Tuesday, May 3, 2011

Ziplining in Mungyeong- 2nd Publication!

Here is the second story I had published in Groove Magazine. For pictures, follow the link HERE and download the PDF. It's actually a really cool looking spread. I'm quite proud. Hehe.

“Just walk off the platform. It’s fun.” Yeah right. One would think such a simple instruction would be easy to follow, but when that platform happens to be 48 meters above the ground and you’re about to fly over a ravine on a wire, compliance doesn’t come quite so easily, especially if you have a healthy respect for heights. That’s like saying to an arachnophobe, “Just pet the tarantula, it’s friendly.” Yes, such things are much easier said than done.

Thea's palms were sweaty with anxiety. That day she had tagged along with a large group of American soldiers to the zipline course. She was the last of the group to take the walk of faith and even though she had just witnessed ten people zip along the wire unharmed, what if she happened to be that statistical improbability -- an accident?

Having taken a pass on bungee jumping, and refusing to even contemplate skydiving with her friends, Thea was determined not to be left out on ziplining. She took a deep breath, walked three paces off the platform, and squeezed her eyes shut. Zzzzzzzzziiiiiippppp!! The written word does not do justice to the actual sound. Unlike the dainty zip! of a jeans fly, the sound of a pulley, weighed down by an adult human, sliding down a 13mm-thick inclined steel wire at up to 40 km/hr is unlike anything you’ve heard before. It’s a reverberation. Racing back up the line it whips behind any observer standing on the departing platform like a boomerang and blasts them with vibrations. Such is the effect that even though a ziplining person might already be 100 meters down the line, it sounds like they’re whizzing right by your ear. It’s a sound that denotes speed, exhilaration, power. The power to overcome fears.

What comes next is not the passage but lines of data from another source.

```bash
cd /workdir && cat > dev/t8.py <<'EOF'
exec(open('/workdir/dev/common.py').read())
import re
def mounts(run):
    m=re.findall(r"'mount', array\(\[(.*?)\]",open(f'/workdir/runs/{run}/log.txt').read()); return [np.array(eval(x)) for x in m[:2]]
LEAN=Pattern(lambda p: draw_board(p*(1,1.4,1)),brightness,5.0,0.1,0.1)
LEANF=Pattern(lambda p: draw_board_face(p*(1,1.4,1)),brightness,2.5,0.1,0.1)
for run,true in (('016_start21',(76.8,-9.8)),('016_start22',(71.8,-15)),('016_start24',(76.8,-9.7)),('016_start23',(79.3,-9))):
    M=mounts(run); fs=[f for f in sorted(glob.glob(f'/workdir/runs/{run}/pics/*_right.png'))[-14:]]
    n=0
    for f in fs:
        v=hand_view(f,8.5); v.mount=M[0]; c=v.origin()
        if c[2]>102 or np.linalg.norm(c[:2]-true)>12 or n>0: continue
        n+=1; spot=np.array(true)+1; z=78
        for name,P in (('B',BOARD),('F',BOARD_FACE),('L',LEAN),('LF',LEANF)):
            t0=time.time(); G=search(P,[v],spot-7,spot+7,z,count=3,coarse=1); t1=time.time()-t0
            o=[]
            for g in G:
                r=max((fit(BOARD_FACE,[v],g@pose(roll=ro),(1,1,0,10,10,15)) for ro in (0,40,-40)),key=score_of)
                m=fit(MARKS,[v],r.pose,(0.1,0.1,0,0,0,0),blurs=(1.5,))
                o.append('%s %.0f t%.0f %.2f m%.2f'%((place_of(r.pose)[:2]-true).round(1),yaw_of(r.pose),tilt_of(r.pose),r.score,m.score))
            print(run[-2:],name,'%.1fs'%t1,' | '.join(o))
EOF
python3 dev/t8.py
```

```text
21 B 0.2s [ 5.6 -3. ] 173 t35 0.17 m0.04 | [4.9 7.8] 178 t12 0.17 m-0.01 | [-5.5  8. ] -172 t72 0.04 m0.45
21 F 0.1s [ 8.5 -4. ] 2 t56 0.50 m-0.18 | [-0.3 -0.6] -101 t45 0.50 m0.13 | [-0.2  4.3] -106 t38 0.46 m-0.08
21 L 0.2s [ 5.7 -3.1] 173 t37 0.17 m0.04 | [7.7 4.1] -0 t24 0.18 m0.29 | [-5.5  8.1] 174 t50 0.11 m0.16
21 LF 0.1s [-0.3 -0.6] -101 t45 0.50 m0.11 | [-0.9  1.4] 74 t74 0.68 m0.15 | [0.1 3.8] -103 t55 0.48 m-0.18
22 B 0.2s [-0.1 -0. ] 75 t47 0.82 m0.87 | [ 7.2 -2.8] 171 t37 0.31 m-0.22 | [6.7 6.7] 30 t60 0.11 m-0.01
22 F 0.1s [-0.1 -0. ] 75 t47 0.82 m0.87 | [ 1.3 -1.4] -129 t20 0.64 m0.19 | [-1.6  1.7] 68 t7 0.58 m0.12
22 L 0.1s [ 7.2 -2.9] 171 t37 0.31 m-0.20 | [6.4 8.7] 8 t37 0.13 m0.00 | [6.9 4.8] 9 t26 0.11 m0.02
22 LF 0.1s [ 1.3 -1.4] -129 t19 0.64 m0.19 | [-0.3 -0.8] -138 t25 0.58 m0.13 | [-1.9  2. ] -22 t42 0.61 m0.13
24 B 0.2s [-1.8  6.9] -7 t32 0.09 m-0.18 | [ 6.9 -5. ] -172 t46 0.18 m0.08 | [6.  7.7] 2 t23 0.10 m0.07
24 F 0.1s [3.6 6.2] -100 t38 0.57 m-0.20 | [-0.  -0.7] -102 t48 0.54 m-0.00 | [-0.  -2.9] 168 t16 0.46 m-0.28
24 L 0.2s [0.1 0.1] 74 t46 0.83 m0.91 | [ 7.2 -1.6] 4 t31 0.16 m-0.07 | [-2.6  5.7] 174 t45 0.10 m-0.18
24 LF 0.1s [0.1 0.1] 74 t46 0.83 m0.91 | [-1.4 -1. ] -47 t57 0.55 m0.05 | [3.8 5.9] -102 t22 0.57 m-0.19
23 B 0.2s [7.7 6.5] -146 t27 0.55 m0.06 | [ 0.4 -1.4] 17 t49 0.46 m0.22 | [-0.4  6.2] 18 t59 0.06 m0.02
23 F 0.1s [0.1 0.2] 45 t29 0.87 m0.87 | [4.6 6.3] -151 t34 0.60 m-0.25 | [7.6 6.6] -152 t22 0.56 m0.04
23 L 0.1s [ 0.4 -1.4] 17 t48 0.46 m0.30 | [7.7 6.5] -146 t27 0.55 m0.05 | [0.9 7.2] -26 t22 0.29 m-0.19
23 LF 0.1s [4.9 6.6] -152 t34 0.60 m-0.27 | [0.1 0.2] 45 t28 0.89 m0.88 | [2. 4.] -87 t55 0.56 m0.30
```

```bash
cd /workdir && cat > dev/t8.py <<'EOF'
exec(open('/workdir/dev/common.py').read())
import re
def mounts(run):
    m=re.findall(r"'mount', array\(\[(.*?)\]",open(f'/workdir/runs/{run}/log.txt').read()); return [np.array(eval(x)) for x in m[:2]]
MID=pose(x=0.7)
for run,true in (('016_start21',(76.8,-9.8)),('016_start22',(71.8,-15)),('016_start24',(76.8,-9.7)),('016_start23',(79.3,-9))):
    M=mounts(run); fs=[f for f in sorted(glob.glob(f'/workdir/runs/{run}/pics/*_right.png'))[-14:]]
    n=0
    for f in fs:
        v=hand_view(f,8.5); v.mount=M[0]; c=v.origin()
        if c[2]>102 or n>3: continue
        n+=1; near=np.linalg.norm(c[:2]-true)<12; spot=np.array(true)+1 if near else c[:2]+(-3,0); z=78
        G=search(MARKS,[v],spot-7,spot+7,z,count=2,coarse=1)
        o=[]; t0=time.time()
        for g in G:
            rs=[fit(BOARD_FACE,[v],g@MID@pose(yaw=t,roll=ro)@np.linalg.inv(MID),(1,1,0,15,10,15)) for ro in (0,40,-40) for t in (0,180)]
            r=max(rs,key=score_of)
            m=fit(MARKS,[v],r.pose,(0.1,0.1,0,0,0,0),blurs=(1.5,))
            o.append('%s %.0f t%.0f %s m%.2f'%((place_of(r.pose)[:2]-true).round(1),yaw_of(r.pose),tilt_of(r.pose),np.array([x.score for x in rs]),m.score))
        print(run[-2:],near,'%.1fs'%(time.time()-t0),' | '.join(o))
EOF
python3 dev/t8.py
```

Thea opened her eyes just in time to glide in for a landing. As she gingerly took the steps down off the landing platform her pursed lips loosened and spread triumph across her face. She’d done it. She hadn’t freaked out. She hadn’t backed out. She had conquered her fear and what’s more, "It was really fun!" she gushed. "And not scary at all."

One might call ziplining a “light” adventure sport. There’s no danger of going splat should your parachute not open, nor is there expensive training involved, such as with scuba diving. In some places ziplining is even used for the treatment of acrophobia, the fear of heights.

Kang Dong-Jun, a manager at Zipline Mungyeong, says his facility has not started programs specifically for that purpose. However, he sees people like Thea nonetheless conquering their fears every day. The best part of his job he says, is seeing the energizing effect that ziplining has on otherwise risk-averse people. “They smile and thank me afterward and tell me how much fun they had,” he says. “Some even ask for my phone number.”

As an adventure sport, ziplining gained popularity in the mid-‘90s in Costa Rica as an exhilarating way to see the beauty of the rainforest while having a softer imprint on the environment. Mr. Kang helped bring ziplining to Korea when Zipline Mungyeong opened in 2009.

Nestled amongst Korea's emerald mountains, Mungyeong's scenic locale makes the perfect place for an eco-friendly zipline facility. Zipline Mungyeong remains the only large professional zipline facility in the country and, with nine different courses, amounts to 1.4 kilometers of high-flying thrills. This culminates in a spectacular ride above the trees that reveals a panoramic view of the mountain forest and Mungyeong’s rice paddies below. Standing at the start one can barely see the landing platform 378 meters away. Whizzing through the trees like Tarzan is liberating, and yet one feels perfectly secure in their sturdy harness attached to a steel line that can support up to eight tons of weight. But is ziplining truly safe?

Mr. Kang chuckles and points to the photographs on the wall of laughing children in their helmets and harnesses. “We even let children do it. Over the past two years we have had over 50,000 visitors. I’d be lying if I said we’ve had no accidents. However, none of them have been the result of ziplining.” Turns out walking down a mountain trail is more dangerous than ziplining.

So what makes ziplining stand out from other adventure sports? Mr. Kang leans back in his chair and smiles as if recalling a pleasant memory. “The great thing about ziplining is that it’s not an individual sport like paragliding or skydiving. One can experience it in a group with family and friends. And anyone can do it. Grandmothers and grandfathers even come here.”

Grandmas? Well if they can enjoy it, anyone can.